3. Setores com Maior Risco de Contingências
A transição para o novo sistema expõe alguns segmentos a riscos específicos:
- Agroindústria: A redução de 60% para produtos in natura (ex: carnes, leite, grãos) exige comprovação de que os itens não passaram por industrialização. Empresas que não documentarem corretamente os processos poderão perder o benefício.
- Farmácias e Distribuidores: Medicamentos não listados como alíquota zero terão redução de 60%, mas a classificação dependerá de regulamentação da ANVISA. A falta de atualização cadastral pode gerar recolhimentos indevidos.

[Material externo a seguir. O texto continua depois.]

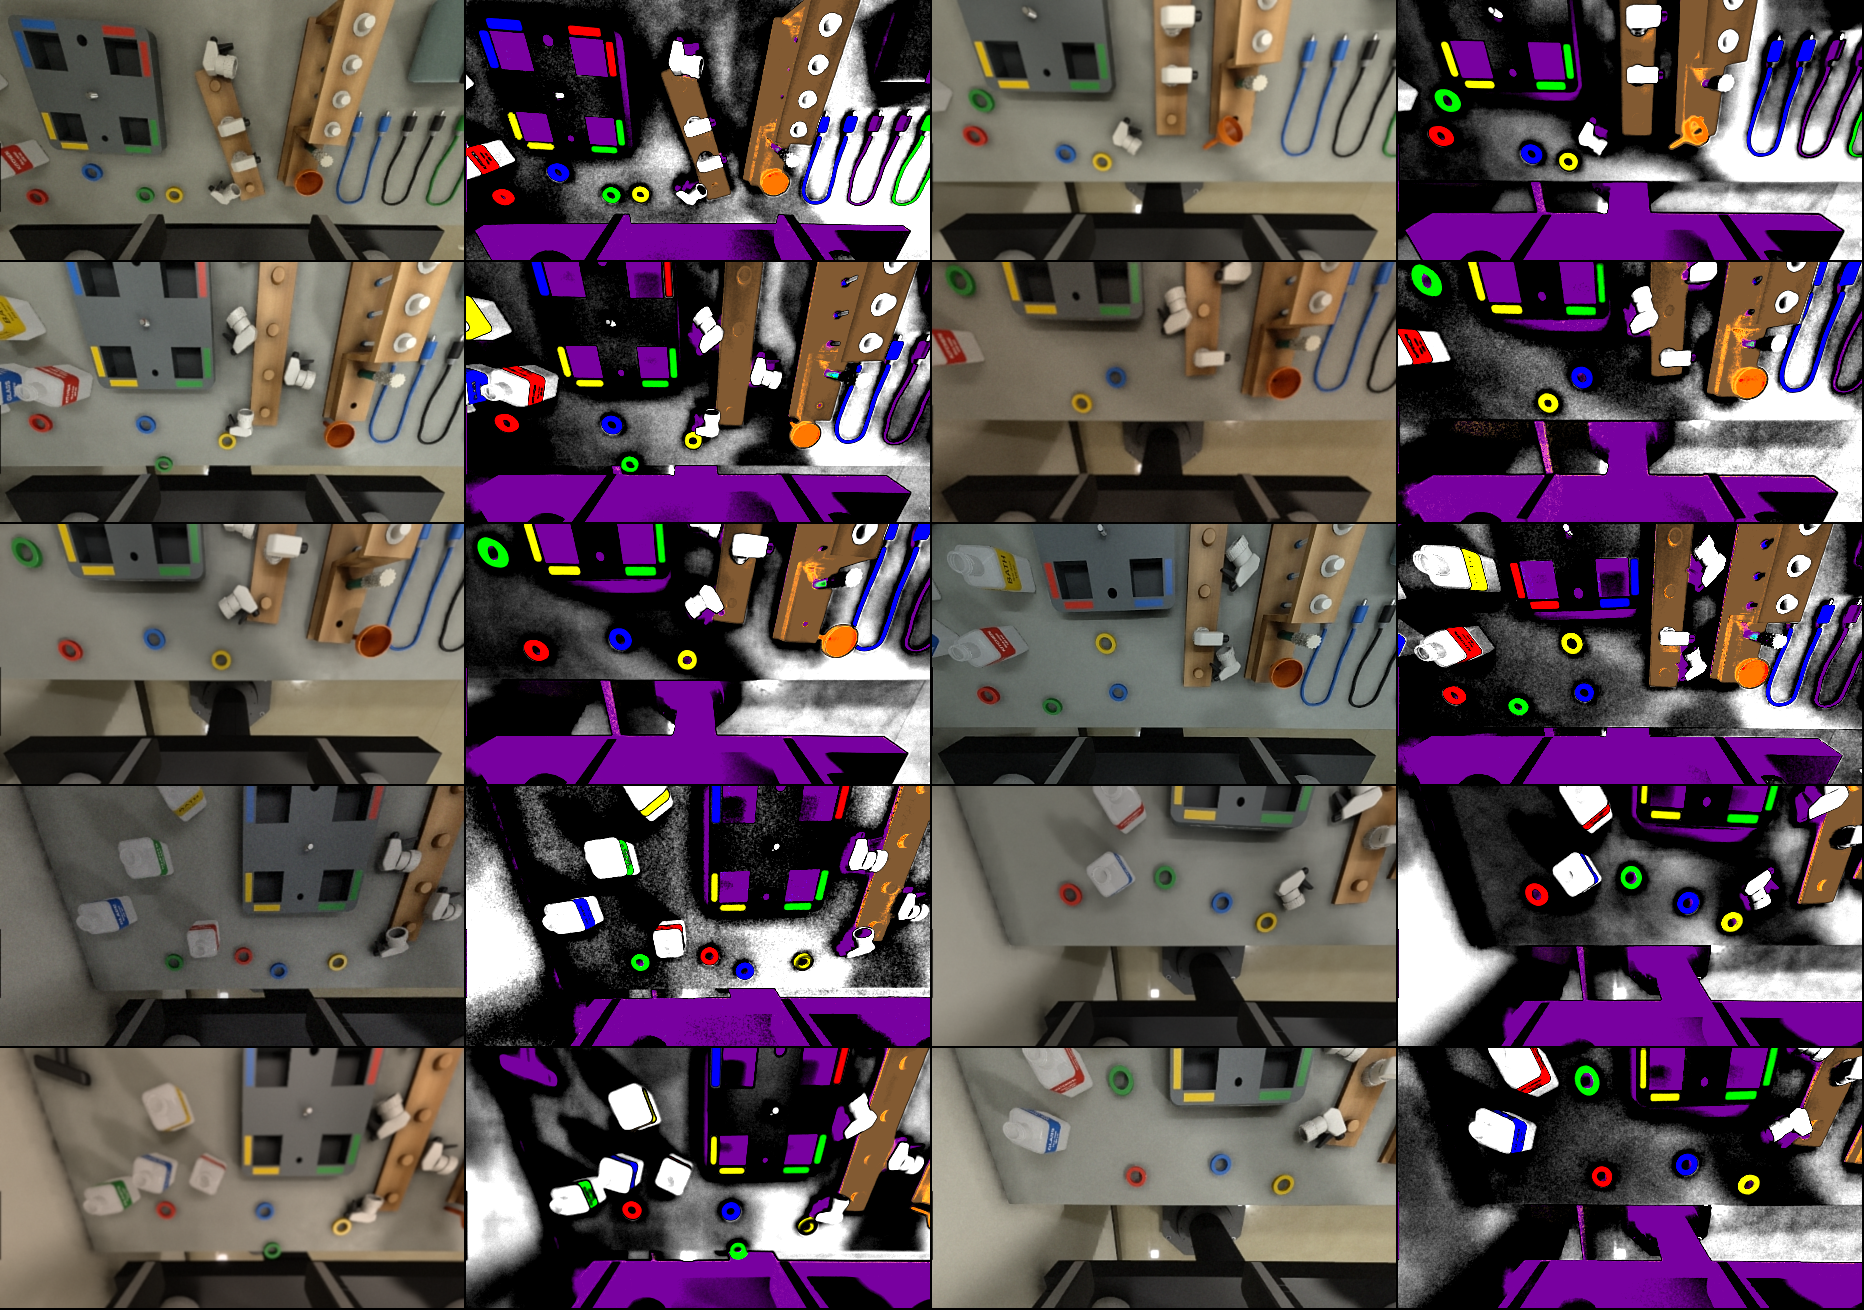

- E-commerce Internacional: Compras de até US$ 50 por pessoa física serão tributadas em 20% (IBS/CBS). Marketplaces terão que reter e recolher o imposto, sob pena de responsabilização solidária.
4. Cronograma de Adaptação: O Que Fazer Agora
Com a sanção presidencial iminente, as empresas devem iniciar imediatamente:
- 2024:
- Mapear cadeias de fornecimento para identificar créditos tributários (ex: insumos agropecuários, medicamentos).
- Atualizar sistemas de faturamento para segregar produtos sujeitos ao Imposto Seletivo.
- 2025:
- Testar integração com o sistema de arrecadação unificado (previsão de início em 2026).
- Treinar equipes para compliance do cashback (ex: validação de CPFs no CadÚnico).
- 2026:
- Início da cobrança da CBS (União). Revisar contratos com clientes e fornecedores para repassar custos.
- Auditar créditos de IBS (estados/municípios) para evitar glosas.
5. Alíquotas de Referência: O Que Esperar
O texto aprovado mantém a alíquota geral de referência em 26,5% (CBS + IBS), mas com variações por setor:
- Cesta Básica: Alíquota zero (ex: arroz, feijão, carnes, leite).
- Medicamentos: Redução de 60% (exceto alíquota zero).
- Planos de Saúde Animal: Redução de 30%.
- Minerais: Alíquota máxima de 0,25% (contra 1% da EC 132).
- SAFs (Clubes de Futebol): Alíquota fixa de 8,5%.
6. Riscos de Não Conformidade
A complexidade do novo sistema aumenta o risco de erros operacionais. As principais contingências incluem:
- Perda de Créditos: A não-cumulatividade plena exige comprovação de créditos em todas as etapas da cadeia. Empresas que não documentarem corretamente poderão ter créditos glosados.
- Multas por Cashback: A não devolução de tributos a beneficiários do CadÚnico pode gerar multas de até 20% do valor devido.
- Responsabilidade Solidária: Marketplaces e intermediários financeiros poderão ser responsabilizados por tributos não recolhidos em operações de terceiros.
7. Próximos Passos: O Que Monitorar
- Aguardar a sanção presidencial e publicação da Lei Complementar.
- Acompanhar regulamentação do Comitê Gestor do IBS (previsão de instalação em 2025).
- Ficar atento a decretos específicos para setores (ex: medicamentos, agroindústria).
Fontes: Agência Câmara de Notícias, PLP 68/24, Emenda Constitucional 132/2023.